Aviation accident in Ecuador

A Conviasa Boeing 737-200 (registered as YV102T) ferry flight from Maiquetia, Venezuela to Latacunga, Ecuador crashed into Illiniza Volcano. The aircraft had been stored at Caracas and was being ferried to a new owner. There were three crew on board with no passengers. There were no survivors.

==Aircraft==
The aircraft involved was powered by two Pratt & Whitney JT8D-17A engines and was originally delivered on July 6, 1978 to Frontier Airlines. It was later sold to United Airlines and then to Atlantic Airlines de Honduras before acquired by Conviasa in 2007.

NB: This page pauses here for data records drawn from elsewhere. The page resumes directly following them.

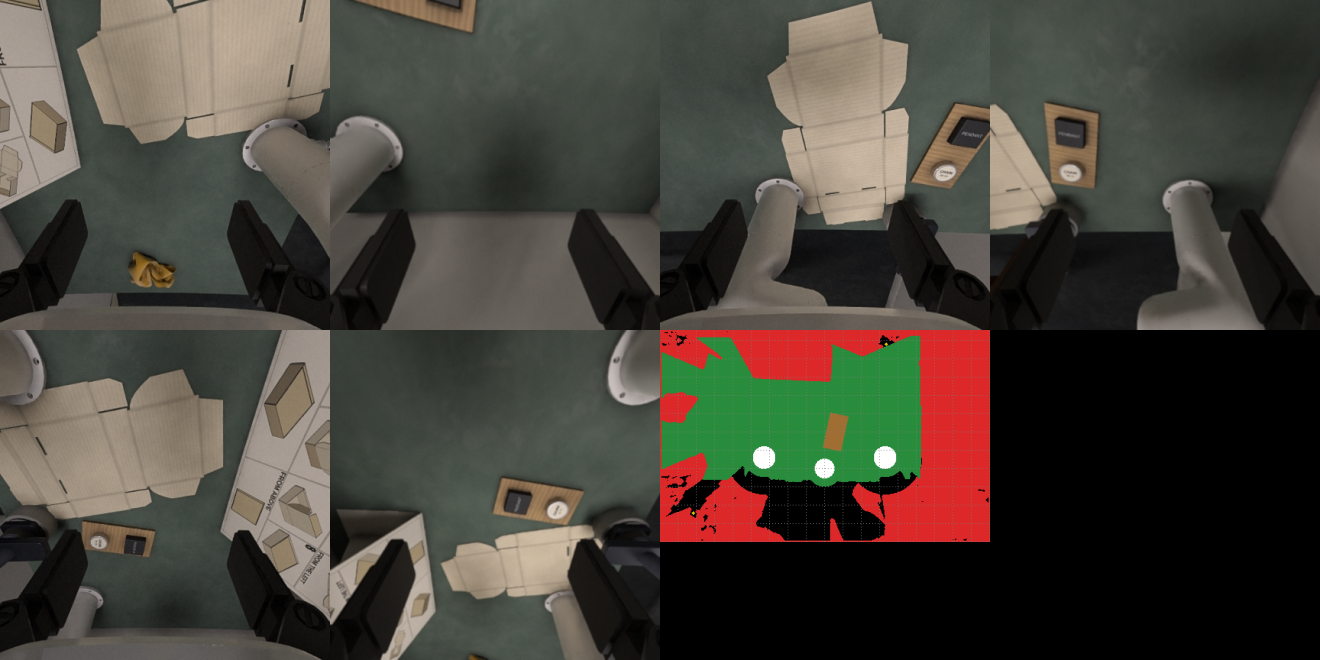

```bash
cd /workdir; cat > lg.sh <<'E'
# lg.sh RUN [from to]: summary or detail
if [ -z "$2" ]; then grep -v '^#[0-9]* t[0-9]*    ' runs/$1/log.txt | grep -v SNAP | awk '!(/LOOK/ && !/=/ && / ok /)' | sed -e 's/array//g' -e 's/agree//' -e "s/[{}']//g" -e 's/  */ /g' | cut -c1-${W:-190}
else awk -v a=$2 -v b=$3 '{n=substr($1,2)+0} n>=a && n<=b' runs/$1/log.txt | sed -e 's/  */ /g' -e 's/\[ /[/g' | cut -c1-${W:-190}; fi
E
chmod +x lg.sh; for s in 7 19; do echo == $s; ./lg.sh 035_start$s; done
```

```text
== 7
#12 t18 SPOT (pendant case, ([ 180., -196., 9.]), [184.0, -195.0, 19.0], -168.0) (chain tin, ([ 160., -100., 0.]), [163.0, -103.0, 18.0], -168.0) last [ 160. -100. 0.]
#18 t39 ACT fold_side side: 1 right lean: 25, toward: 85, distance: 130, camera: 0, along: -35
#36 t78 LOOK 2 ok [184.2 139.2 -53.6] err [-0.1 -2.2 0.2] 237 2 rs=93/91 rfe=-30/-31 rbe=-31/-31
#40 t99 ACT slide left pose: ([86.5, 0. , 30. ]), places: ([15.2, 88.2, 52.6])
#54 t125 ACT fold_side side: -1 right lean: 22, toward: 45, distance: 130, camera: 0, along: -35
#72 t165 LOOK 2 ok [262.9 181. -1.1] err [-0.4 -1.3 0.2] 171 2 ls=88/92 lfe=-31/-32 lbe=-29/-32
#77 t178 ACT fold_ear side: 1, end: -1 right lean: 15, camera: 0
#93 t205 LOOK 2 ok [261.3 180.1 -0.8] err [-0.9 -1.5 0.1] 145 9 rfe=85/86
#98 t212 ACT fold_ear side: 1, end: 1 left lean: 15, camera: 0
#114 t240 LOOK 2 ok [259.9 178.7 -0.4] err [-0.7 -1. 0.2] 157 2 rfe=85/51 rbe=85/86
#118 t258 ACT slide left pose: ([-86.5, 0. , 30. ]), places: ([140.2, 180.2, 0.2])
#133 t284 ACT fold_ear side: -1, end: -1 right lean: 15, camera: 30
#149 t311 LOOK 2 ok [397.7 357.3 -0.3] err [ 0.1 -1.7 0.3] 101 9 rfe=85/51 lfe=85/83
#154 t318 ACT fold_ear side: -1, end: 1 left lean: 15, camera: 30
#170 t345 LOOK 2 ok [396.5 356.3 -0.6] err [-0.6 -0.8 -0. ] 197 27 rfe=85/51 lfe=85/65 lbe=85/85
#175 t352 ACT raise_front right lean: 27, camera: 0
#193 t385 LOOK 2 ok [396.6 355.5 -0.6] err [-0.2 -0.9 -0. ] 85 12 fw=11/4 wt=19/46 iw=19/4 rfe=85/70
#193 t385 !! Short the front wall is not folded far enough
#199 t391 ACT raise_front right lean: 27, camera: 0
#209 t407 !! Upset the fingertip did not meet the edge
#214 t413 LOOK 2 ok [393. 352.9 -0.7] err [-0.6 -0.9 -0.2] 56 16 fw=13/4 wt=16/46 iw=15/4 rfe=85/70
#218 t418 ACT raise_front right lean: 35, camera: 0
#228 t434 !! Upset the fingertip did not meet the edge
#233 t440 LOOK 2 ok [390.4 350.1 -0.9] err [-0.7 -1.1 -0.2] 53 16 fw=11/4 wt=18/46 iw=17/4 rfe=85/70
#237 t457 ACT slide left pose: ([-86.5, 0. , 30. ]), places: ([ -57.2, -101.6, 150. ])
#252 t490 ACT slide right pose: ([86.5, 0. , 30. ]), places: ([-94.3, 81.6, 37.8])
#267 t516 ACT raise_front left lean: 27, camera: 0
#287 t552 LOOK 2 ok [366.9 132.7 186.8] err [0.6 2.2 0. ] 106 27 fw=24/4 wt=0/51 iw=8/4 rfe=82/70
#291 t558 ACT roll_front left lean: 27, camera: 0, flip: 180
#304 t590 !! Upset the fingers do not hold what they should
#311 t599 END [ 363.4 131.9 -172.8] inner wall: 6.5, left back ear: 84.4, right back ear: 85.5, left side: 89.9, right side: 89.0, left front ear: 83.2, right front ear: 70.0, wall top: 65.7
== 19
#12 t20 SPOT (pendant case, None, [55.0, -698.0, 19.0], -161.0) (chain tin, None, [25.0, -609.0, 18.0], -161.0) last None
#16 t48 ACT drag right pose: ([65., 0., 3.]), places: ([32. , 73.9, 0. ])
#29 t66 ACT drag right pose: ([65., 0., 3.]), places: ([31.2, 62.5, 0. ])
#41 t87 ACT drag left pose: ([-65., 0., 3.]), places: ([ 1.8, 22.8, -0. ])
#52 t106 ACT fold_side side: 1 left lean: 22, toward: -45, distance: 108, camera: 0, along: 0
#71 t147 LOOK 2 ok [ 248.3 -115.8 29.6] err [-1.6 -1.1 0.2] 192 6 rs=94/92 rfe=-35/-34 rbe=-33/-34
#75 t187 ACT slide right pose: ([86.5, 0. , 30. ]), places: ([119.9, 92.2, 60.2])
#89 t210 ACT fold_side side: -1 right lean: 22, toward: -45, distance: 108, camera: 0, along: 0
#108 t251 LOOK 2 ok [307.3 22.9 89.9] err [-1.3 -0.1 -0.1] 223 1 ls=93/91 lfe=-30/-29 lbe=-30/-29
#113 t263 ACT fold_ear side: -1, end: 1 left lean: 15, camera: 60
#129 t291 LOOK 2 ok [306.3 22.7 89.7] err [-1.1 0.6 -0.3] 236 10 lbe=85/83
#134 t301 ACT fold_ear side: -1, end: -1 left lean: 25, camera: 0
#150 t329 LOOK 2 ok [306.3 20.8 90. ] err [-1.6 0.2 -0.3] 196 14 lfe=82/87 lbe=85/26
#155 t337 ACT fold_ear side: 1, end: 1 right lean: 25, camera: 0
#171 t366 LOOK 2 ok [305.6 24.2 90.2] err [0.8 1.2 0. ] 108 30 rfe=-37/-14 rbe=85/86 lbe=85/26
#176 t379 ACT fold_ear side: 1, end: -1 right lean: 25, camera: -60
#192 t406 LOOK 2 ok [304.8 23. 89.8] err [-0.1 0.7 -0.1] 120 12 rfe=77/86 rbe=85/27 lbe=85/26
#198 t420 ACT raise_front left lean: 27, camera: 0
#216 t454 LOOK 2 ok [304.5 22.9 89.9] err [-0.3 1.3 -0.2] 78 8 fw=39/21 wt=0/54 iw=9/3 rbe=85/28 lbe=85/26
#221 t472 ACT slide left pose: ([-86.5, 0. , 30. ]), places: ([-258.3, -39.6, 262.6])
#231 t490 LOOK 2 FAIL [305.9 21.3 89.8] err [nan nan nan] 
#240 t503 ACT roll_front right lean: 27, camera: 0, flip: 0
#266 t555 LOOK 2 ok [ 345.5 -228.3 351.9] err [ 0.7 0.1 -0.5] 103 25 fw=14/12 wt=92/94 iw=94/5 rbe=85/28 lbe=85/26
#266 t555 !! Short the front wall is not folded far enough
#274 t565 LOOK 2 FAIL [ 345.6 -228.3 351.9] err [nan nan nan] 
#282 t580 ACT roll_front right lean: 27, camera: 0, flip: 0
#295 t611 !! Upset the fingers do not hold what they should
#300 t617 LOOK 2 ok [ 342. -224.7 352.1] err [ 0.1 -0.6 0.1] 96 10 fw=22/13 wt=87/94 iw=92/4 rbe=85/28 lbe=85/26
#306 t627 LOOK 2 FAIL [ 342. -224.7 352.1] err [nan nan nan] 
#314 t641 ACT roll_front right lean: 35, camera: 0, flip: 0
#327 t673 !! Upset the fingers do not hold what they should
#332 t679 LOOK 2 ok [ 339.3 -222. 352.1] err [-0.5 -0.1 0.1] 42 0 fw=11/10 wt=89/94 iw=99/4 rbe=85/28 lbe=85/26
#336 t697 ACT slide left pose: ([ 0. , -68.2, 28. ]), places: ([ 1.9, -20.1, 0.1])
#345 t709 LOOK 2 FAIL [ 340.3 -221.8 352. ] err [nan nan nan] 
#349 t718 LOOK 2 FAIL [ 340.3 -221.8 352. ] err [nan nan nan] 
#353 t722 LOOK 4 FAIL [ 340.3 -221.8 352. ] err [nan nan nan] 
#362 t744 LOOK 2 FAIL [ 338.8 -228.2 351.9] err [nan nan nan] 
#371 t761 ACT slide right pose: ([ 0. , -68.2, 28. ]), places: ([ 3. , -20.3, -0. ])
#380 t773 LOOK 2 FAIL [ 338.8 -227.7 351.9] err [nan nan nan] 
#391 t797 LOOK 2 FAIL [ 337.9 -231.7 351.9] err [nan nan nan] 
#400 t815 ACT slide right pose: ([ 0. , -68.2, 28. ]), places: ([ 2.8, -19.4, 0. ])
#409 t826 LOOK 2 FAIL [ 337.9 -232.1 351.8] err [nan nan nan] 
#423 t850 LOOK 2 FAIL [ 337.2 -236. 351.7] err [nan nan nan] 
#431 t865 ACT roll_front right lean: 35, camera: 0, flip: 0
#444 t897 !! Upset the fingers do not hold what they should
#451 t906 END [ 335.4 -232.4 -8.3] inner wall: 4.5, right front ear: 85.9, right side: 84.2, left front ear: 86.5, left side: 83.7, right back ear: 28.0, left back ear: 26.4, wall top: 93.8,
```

==Investigation and final report==
The accident was investigated by the Dirección General de Aviación Civil (DGAC) of Ecuador. The investigation spanned 622 days following the incident and the final report was released on May 14, 2010. The findings of the report were as follows (translated from Spanish):

"The Accident Investigation Board judges that the probable cause of this accident was non-observance by the flight crew of the technical procedures, configuration, speed and bank angle of the aircraft required to complete the initial turn of Instrument Approach Procedure Number 4 published in the Ecuador Aeronautical Information Publication (AIP) for Latacunga airport, a failure that placed the aircraft outside of the protected area (published pattern), bringing it into high elevation mountainous terrain."

The report also listed the crew's ignorance of the area surrounding the approach path and lack of airline documentation and procedures governing the conduct of flights to non-scheduled and special airports.